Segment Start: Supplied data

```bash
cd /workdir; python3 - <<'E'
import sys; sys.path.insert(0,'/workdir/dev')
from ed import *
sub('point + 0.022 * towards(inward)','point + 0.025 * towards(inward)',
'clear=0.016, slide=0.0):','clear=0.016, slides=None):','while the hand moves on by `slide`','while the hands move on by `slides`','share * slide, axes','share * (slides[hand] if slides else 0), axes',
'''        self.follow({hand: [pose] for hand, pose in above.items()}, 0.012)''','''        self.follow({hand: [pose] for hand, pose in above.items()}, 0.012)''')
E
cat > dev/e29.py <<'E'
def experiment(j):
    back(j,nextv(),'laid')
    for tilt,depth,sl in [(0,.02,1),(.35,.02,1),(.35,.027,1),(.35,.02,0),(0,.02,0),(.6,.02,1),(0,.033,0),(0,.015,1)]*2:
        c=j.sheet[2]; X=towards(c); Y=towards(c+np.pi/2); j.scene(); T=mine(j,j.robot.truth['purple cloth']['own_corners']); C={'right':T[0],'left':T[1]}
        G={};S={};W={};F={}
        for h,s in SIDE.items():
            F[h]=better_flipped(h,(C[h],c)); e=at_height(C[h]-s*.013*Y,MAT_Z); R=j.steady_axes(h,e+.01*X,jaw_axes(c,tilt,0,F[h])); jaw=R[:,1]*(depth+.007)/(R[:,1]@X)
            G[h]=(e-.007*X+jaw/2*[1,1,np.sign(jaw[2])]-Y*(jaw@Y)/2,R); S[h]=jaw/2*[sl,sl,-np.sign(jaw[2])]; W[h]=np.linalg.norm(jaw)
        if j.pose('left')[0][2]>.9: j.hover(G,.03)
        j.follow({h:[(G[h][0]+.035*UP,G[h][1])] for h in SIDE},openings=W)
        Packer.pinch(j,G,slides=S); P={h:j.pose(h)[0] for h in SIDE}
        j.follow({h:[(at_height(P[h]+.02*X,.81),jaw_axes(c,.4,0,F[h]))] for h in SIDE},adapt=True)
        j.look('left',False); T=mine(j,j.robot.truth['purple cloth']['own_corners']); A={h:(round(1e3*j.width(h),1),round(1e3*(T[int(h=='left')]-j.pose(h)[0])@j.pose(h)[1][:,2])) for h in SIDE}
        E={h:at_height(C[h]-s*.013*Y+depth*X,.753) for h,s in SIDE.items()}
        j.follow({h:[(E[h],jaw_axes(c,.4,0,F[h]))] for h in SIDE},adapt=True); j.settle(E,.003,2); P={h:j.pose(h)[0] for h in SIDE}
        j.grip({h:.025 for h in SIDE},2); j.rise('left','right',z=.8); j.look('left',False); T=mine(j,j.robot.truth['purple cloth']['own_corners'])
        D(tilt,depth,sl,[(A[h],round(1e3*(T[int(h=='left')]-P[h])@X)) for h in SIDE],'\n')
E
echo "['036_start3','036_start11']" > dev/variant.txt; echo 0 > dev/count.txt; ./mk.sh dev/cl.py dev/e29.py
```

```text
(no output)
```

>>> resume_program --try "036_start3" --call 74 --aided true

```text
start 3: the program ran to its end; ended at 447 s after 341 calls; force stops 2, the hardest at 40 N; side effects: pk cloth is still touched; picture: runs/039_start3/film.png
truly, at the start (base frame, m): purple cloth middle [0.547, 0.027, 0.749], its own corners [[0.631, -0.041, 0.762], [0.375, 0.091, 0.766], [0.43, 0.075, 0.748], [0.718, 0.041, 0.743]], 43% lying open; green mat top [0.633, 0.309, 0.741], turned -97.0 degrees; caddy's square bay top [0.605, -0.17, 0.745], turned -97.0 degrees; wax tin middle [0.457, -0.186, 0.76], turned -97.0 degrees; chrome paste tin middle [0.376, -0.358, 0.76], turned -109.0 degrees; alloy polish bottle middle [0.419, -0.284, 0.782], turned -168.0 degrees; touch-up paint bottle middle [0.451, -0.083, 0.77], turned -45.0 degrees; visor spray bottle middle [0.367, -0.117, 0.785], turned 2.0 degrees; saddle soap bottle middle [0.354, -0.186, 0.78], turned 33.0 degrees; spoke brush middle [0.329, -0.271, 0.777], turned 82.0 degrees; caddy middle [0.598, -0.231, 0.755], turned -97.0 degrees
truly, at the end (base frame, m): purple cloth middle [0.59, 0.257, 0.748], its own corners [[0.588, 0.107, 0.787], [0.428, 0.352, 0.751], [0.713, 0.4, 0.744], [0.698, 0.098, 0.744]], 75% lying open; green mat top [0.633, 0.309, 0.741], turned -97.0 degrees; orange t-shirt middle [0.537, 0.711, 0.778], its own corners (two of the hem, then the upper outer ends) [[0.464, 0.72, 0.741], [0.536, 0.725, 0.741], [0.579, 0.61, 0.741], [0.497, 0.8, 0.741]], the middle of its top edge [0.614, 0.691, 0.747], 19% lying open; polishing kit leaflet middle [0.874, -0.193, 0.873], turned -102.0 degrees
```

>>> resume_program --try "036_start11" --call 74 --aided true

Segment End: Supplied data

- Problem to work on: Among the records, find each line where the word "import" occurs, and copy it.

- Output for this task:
import sys; sys.path.insert(0,'/workdir/dev')
from ed import *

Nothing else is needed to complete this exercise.